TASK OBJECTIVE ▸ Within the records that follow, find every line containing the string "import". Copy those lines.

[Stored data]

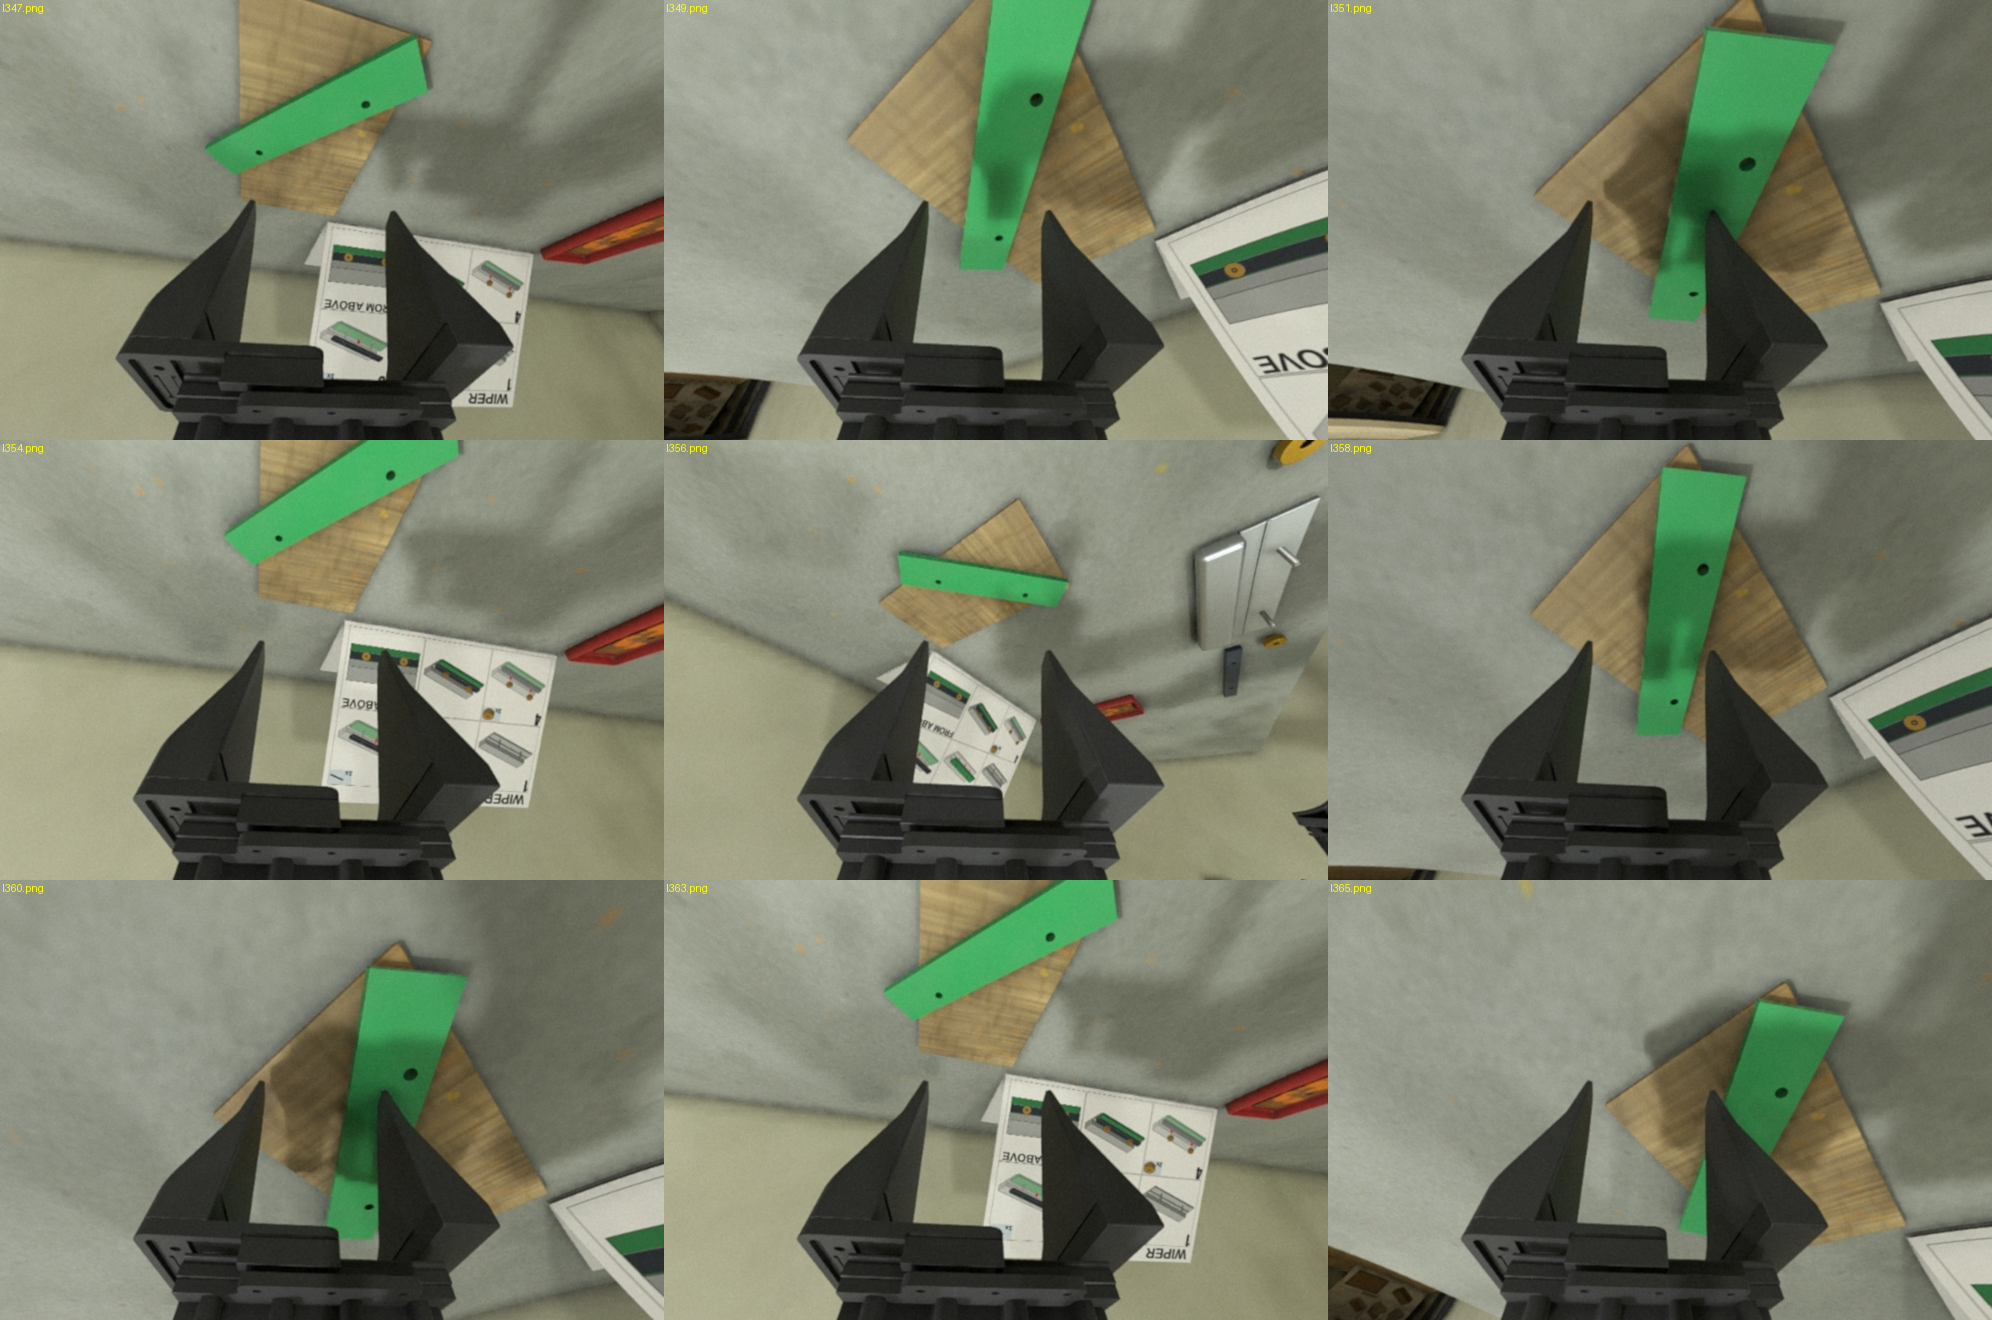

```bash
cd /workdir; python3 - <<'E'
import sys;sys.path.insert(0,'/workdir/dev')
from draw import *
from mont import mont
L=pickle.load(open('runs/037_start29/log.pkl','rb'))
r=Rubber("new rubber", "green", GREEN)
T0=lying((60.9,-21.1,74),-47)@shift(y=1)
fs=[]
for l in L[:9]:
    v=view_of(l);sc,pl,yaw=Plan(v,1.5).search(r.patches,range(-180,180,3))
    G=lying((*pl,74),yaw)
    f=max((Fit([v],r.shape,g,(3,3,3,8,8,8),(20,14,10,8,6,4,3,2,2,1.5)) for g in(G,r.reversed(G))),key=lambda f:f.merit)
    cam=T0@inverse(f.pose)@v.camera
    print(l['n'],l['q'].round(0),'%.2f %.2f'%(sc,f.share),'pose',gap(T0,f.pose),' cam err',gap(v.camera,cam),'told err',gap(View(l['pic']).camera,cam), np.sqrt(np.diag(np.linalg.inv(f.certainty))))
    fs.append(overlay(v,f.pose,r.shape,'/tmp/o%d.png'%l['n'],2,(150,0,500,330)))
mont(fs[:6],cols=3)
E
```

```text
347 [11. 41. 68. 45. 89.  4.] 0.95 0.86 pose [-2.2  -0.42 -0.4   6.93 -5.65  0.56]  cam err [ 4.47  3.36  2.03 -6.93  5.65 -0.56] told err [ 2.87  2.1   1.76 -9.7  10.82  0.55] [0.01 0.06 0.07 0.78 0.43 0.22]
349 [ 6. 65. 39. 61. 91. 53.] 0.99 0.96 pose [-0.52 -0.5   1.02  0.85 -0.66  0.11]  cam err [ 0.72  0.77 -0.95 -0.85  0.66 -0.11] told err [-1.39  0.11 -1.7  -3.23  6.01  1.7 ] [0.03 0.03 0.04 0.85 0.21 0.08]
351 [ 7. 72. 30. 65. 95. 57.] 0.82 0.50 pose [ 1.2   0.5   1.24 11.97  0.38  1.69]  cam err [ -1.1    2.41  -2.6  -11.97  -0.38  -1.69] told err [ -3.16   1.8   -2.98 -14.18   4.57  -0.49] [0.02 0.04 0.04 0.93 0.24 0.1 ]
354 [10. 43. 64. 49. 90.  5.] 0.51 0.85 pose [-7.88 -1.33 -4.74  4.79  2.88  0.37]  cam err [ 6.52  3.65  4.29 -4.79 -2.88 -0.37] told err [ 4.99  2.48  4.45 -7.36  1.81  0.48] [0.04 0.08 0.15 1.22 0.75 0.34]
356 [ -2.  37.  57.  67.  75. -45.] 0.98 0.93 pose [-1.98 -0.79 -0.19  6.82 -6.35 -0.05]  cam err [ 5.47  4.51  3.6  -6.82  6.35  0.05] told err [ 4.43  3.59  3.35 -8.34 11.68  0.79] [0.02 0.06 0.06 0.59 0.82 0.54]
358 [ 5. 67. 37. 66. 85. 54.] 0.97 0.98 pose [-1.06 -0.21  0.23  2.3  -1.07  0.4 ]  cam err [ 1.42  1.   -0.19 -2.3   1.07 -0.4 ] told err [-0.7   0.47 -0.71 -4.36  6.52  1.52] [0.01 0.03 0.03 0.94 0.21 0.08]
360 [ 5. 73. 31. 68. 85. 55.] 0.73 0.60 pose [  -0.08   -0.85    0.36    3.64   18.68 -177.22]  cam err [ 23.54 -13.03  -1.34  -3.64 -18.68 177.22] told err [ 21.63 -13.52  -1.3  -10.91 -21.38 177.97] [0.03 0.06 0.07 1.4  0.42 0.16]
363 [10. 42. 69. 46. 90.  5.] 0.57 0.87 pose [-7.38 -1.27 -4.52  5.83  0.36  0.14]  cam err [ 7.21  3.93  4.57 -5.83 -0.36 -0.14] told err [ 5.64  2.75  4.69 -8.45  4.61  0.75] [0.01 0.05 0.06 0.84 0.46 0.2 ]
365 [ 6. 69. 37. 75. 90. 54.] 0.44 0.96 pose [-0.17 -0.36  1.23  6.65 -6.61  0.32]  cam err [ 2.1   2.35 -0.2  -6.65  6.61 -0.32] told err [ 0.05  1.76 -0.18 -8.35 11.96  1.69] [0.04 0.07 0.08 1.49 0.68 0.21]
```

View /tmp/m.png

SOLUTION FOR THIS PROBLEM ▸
import sys;sys.path.insert(0,'/workdir/dev')
from draw import *
from mont import mont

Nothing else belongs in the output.